Secondo gli studi di Eckart Altenmuller, Gundhild Liebert e Maria Schuppert, dunque, l’emisfero cerebrale destro permetterebbe:
- il riconoscimento di semplici arie;
- il riconoscimento di melodie familiari, tonalità e timbri di strumenti;
- la riproduzione del canto nella sua espressione melodica e nella modulazione della voce (mentre non interviene nella riproduzione delle parole dello stesso canto);
- l’apprendimento di nuove arie e la loro riproduzione.
L’apprendimento musicale
Sentire, ascoltare e capire, sono i tre “percorsi” dell’apprendimento musicale permessi dall’organizzazione del nostro sistema nervoso centrale. E questo vale per tutti, indipendentemente dal livello delle competenze musicali. È per questo che lo studio dei dati neurofisiologici, basato sugli effetti cerebrali degli ascolti musicali, conduce alla conclusione dell’esistenza di centri universali della musica. Ogni essere umano che abbia un sistema nervoso centrale integro, ha, infatti, la stessa possibilità di recepire il messaggio sonoro. Se la musica fosse soltanto un linguaggio codificato secondo caratteri analizzabili a livello dei centri nervosi, solo i soggetti di un medesimo livello culturale farebbero registrare lo stesso livello di recettività. Ma la musica è linguaggio degli affetti e funziona con tutti.

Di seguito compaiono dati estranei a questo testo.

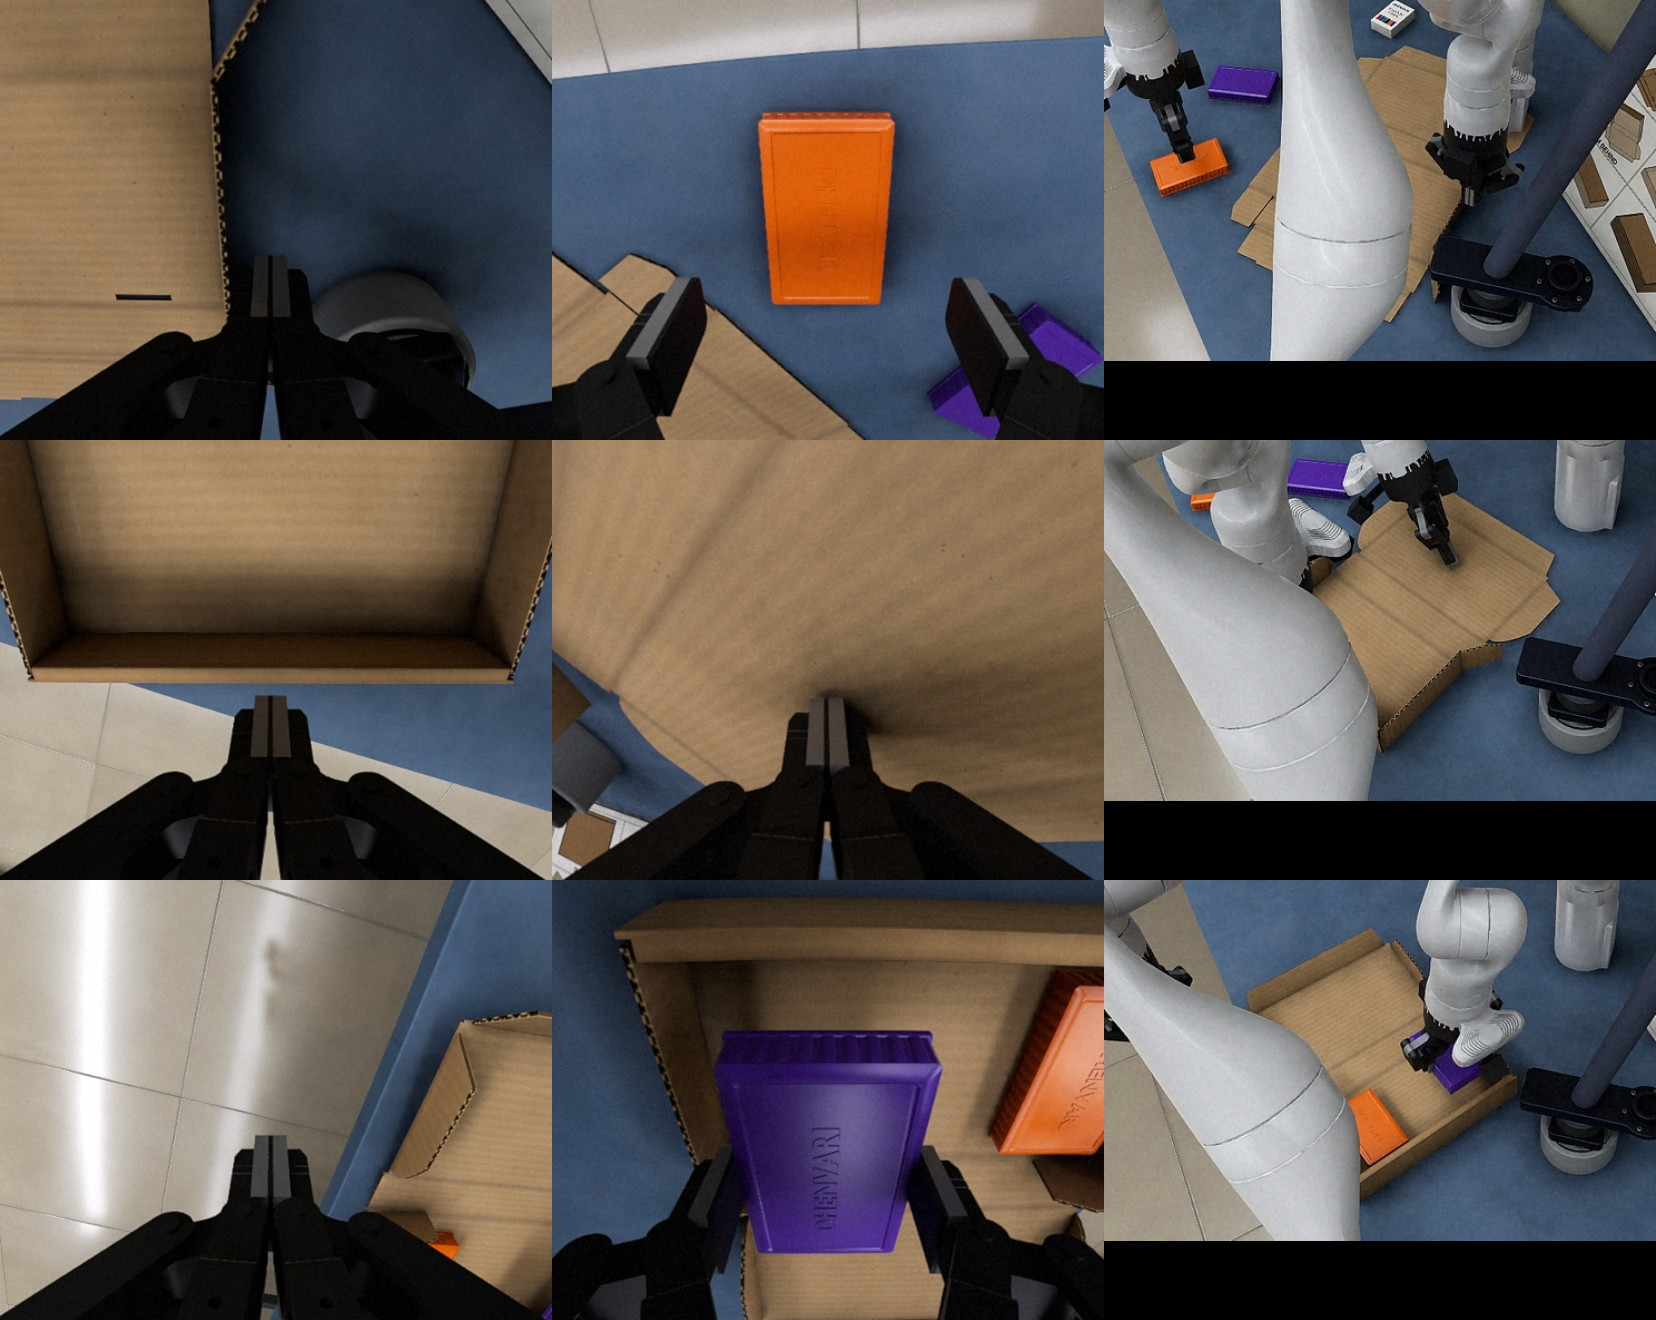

Certo, però, che una cosa è la neurofisiologia dell’ascolto della musica, altra cosa sono i dati psicologici che permettono di capire perché la ricettività differisce da un soggetto all’altro. I suoni, le vibrazioni trasmesse dall’orecchio alla corteccia cerebrale si trasformano in emozioni in tutti gli esseri umani. Eppure l’intensità e la natura di queste risposte non saranno uguali per tutti i soggetti sottoposti all’ascolto di uno stesso brano musicale.
Cioè, potrebbero esserlo ma
- non è un regola che lo siano, anche se i soggetti hanno la stessa cultura musicale;
- è molto più facile che le risposte siano differenti.
Effetti diversi della musica sul cervello
Così,
- un soggetto in perfetto stato di rilassamento muscolare, tradurrà la sua emozione in immagini visive.
- Un altro sarà pervaso da sensazioni di astratta bellezza.
- Ad un terzo affioreranno ricordi, mentre
- ad un quarto verrà spontaneo muoversi al ritmo di quella musica.
Da queste differenze tra individui deriva il tipo di recettività che rende unica e personale l’esperienza musicale. Come unica e personale è la musicoterapia che si rende necessaria nel caso di interventi riabilitativi e terapeutici.
Se, dunque, è vera l’affermazione “a ciascuno la propria musica”, è altrettanto vera quella secondo cui “a ciascuno la propria musicoterapia”. Conosciamo, infatti, le premesse scientifiche alla musica che cura. Bene: declinarle in base al gradimento e all’esperienza personale amplifica gli effetti di interventi mirati per il benessere delle persone.